「道」の写真,NIKKOR Z 50mm f/1.8作例.#通行人や車輌が存在しなくてもそこに在るもの #それ自体は空洞な器だろう

鈴木一誌の著書で,『重力のデザイン』という本がある.ブックデザインの専門家の綴ったテクストが,紙という平面を埋める.デザインと,写真と,映画について書かれた本.

その冒頭,「道」について触れている箇所がある.少し長いが,そのまま引用させてもらう.

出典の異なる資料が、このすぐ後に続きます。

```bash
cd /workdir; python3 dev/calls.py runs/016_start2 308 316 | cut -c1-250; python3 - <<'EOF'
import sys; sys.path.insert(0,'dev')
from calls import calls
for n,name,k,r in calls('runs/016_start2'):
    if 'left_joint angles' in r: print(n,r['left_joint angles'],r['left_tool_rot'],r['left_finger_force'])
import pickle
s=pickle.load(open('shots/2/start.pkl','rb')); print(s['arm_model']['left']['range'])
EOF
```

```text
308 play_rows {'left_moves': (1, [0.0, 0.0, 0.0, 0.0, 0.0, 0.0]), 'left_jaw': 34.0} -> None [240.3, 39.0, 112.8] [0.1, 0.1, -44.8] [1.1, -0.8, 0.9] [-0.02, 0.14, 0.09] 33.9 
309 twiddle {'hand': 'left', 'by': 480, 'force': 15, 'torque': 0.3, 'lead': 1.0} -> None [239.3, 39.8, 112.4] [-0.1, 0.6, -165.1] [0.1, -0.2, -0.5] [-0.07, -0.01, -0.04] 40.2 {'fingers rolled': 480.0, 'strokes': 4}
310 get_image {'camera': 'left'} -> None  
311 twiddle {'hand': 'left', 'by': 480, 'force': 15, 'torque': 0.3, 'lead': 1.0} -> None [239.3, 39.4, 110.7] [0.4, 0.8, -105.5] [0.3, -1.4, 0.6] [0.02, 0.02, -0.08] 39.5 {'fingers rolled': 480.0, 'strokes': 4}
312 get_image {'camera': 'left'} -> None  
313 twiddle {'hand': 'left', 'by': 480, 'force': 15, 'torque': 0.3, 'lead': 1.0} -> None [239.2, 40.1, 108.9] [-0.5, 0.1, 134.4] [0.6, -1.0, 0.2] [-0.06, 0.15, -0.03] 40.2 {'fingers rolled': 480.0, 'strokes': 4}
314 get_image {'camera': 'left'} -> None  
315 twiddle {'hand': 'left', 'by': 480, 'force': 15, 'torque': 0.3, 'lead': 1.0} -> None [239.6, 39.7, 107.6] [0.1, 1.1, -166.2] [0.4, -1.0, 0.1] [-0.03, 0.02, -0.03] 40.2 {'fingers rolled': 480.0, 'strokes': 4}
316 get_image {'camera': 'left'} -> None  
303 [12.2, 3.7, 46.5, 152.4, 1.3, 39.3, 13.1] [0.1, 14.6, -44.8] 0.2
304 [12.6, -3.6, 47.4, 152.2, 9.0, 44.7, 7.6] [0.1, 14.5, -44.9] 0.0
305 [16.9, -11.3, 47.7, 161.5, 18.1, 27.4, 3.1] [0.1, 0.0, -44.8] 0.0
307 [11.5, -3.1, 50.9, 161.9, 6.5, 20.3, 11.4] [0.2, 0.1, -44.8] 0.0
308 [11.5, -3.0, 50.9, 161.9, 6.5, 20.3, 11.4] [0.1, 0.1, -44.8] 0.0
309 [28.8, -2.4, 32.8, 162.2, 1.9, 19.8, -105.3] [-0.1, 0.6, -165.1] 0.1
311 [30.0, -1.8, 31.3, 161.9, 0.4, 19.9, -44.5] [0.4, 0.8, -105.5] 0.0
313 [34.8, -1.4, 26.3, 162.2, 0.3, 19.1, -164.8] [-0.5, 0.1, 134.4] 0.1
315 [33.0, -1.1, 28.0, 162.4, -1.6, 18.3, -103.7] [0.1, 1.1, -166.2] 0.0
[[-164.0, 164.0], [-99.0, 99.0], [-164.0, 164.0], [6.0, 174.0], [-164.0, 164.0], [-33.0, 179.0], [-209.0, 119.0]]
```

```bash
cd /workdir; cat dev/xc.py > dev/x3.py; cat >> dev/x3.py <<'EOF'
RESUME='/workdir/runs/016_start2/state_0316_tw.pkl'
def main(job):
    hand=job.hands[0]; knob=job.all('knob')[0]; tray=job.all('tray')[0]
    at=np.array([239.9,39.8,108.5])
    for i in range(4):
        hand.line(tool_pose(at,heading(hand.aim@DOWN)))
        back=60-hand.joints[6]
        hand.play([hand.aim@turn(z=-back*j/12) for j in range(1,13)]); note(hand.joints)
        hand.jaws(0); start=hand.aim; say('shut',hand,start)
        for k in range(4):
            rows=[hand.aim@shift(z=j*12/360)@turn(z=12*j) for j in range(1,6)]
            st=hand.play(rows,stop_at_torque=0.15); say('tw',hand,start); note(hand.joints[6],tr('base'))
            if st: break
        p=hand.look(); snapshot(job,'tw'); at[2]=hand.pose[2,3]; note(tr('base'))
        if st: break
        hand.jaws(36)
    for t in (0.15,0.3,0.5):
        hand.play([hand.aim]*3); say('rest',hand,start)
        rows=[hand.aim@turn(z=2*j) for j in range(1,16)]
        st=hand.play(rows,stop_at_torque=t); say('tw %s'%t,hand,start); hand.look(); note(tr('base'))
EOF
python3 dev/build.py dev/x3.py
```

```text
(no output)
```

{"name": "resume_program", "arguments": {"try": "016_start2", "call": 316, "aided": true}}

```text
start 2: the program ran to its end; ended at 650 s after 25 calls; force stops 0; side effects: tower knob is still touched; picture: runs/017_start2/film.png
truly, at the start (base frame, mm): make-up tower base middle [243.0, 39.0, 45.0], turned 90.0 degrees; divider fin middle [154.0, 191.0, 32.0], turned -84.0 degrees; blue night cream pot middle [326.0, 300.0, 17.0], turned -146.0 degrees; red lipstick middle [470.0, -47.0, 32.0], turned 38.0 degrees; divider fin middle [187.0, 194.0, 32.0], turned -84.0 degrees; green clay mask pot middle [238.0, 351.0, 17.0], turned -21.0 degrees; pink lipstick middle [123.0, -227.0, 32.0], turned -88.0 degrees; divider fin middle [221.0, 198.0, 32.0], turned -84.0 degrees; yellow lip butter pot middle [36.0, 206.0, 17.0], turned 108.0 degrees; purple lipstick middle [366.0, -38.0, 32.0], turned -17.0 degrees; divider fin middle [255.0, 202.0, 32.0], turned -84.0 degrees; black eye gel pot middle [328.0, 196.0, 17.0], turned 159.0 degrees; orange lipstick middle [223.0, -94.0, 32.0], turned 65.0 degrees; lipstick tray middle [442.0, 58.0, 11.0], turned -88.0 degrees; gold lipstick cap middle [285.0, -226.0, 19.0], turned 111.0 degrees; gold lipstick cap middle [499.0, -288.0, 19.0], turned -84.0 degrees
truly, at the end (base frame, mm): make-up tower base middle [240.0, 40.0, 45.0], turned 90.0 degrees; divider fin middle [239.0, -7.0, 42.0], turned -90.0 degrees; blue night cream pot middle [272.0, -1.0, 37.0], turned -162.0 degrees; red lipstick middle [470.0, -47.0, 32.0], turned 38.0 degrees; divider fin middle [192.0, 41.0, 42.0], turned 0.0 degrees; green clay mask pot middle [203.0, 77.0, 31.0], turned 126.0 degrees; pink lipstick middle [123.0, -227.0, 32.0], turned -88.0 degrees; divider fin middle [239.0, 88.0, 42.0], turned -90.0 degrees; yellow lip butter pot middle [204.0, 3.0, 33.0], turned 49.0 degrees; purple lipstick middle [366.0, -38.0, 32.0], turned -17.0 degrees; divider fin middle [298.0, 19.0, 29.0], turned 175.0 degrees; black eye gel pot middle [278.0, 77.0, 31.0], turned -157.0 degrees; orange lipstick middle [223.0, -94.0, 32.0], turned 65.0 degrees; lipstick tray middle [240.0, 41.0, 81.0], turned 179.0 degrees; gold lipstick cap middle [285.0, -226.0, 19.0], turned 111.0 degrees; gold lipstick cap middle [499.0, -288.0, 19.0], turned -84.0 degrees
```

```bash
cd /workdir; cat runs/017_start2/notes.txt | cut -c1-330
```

先日も,「道」が写っている写真がないかを,自分で撮影した写真から探そうとしたところ,そこにはさっぱり「道」が写っていない.
わたしのような素人が写真を撮るばあい,近所の散歩にしても観光にしても,ほとんど言ってよいほど,道をあるいていのだから,シャッターを押せば,画面には道が何らかのかたちで写ってしまう.たしかに,ポジフィルムの片隅には道らしきものが見える.が,それは「道」ではない.道は,ひとが行き来し自動車が通行する,それ自体は空洞な器だろう.往来する人間やクルマを写して,道を撮ったことにするのは,よくある.しかし道は,通行人や車輌が存在しなくても,そこにあるはずだ.

『重力のデザイン』
鈴木一誌の著書『重力のデザイン』

「道は,ひとが行き来し自動車が通行する,それ自体は空洞な器だろう」
「道は,通行人や車輌が存在しなくても,そこにあるはずだ」

こんなふうに「道」について考えたことは,40年生きていて,ただの一度も無かった.「1行でも心に残る言葉があれば,それだけでその本を買う価値がある」と,誰かが本を買うことの意味について書いていたけれど,本当にそのとおりだと思う.道についての自分の価値観を,いい方向に変えることができた.『重力とデザイン』という本,巡り会えてよかった.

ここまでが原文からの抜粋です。